I do strive for transparency.

But, I’m not exactly fair… the single thing that has been a blessing and a course, potentially the thing that  has defined me more than any other individual thing is something until this year I rarely talked about openly (except with my mom… shout out to the best mom in the world!)…

my weight.

Oh NO! She said it… she mentioned weight! Shoot (if you’re thinking about clicking out of here, do it now… its only gonna get worse). This taboo subject has lent itself to my ridicule (not really that much. shout out to that kid in 4th grade), my frustration, my joy, my failures, my admittedly distrust of men (working on this), my success, my passions.
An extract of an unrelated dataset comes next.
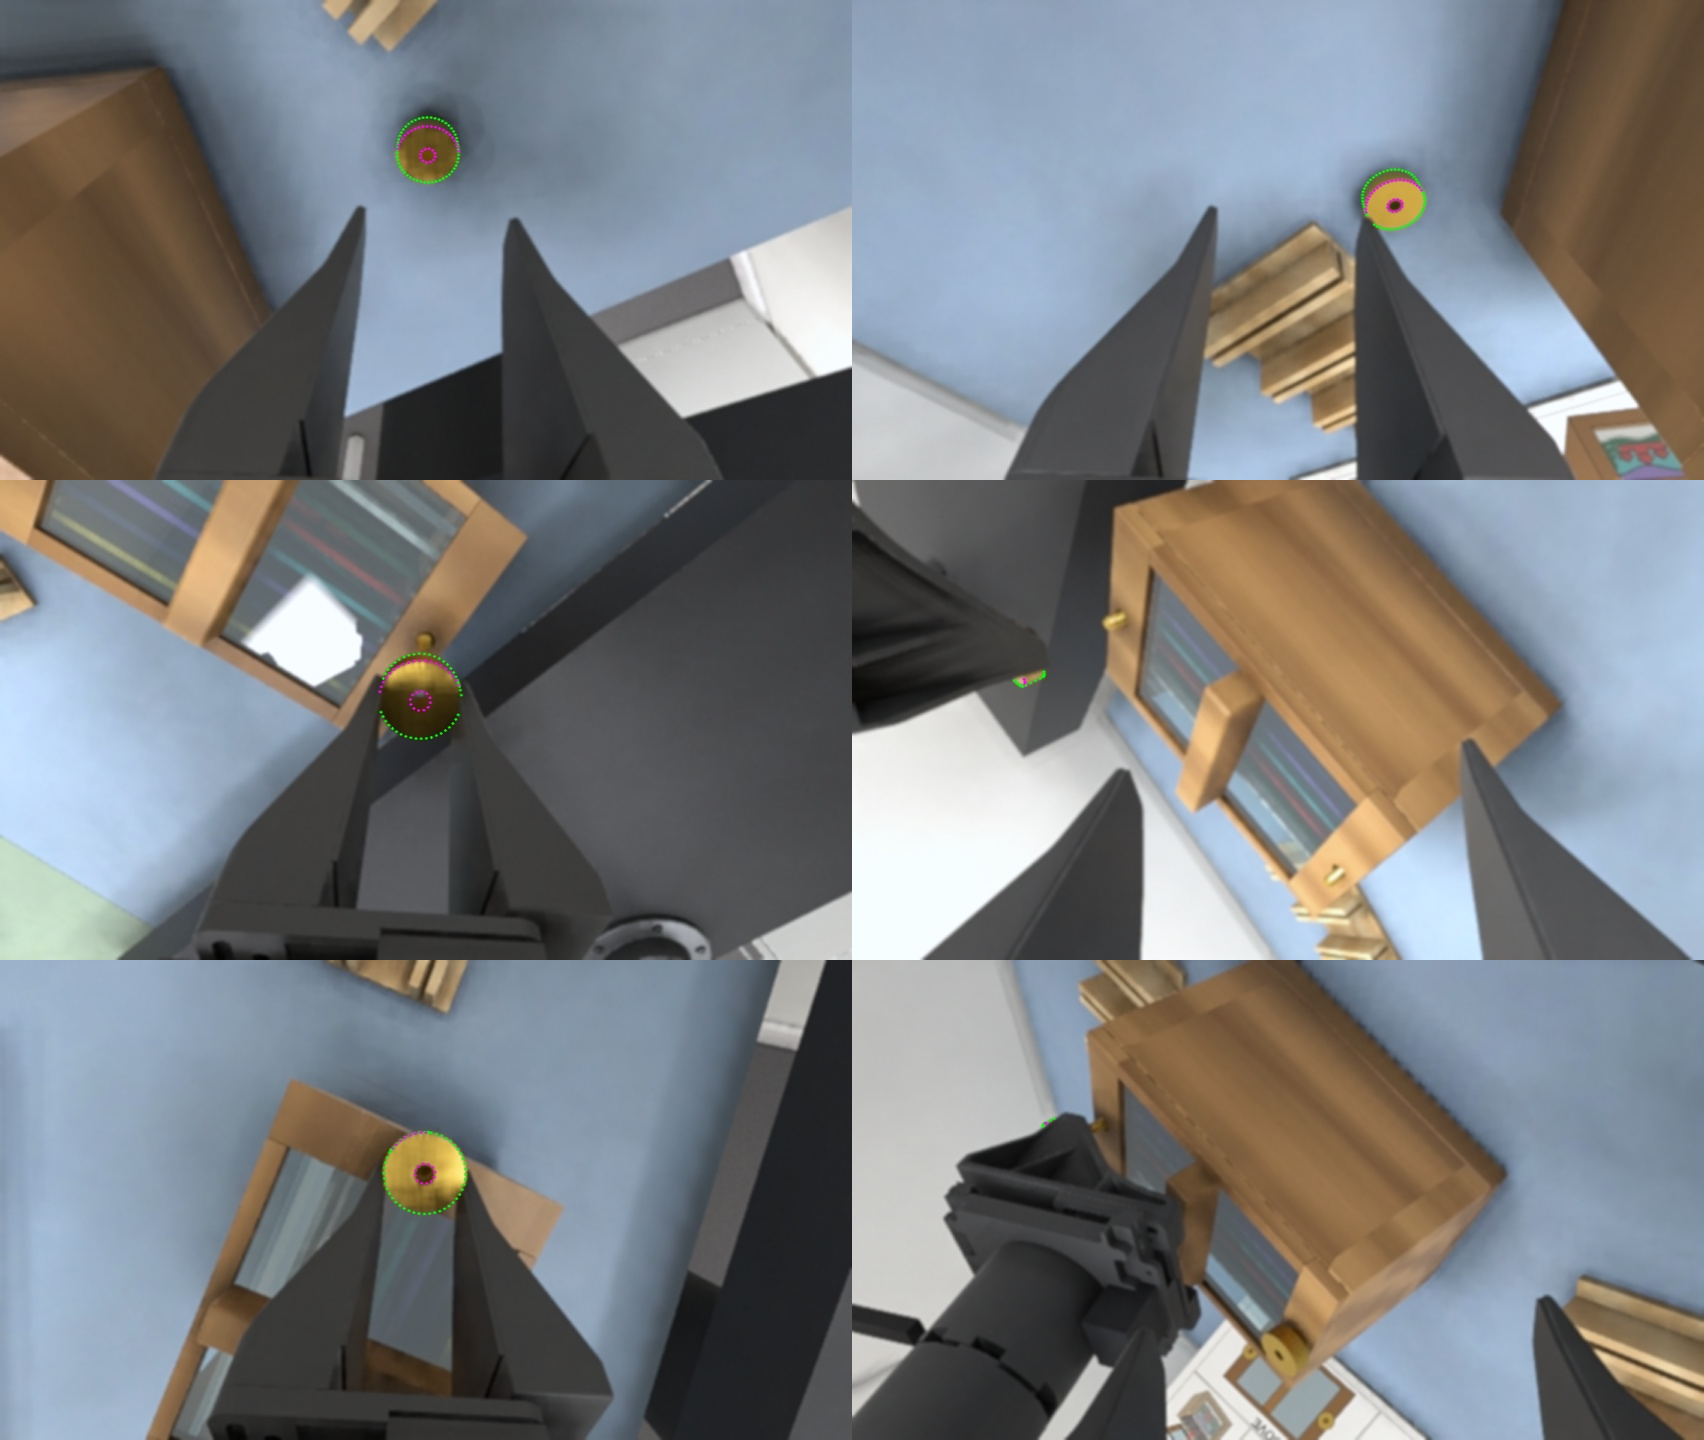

Unlike my friends of normal body weight (for the record, in the United States that’s a size 12), I have had the distinct pleasure of continually being… in this case, above average.
… and until today, I have not spoken about it publicly. Especially not via a blog that could be (won’t be) accessed by the world.

Why now? When life is going so good, open up a potential can of worms, embrace my long struggle towards healing, shake off the attempts I have made my whole life in an attempt to be “normal”?!

Maybe it’s because I am a gluten (no pun intended) for punishment?
or because I love the sound of my own voice (also true)?

There is some truth to both of those things, but the real truth is that…
I need to. My healing is wrapped up in this conversation, and so it yours (more to come on that in another post).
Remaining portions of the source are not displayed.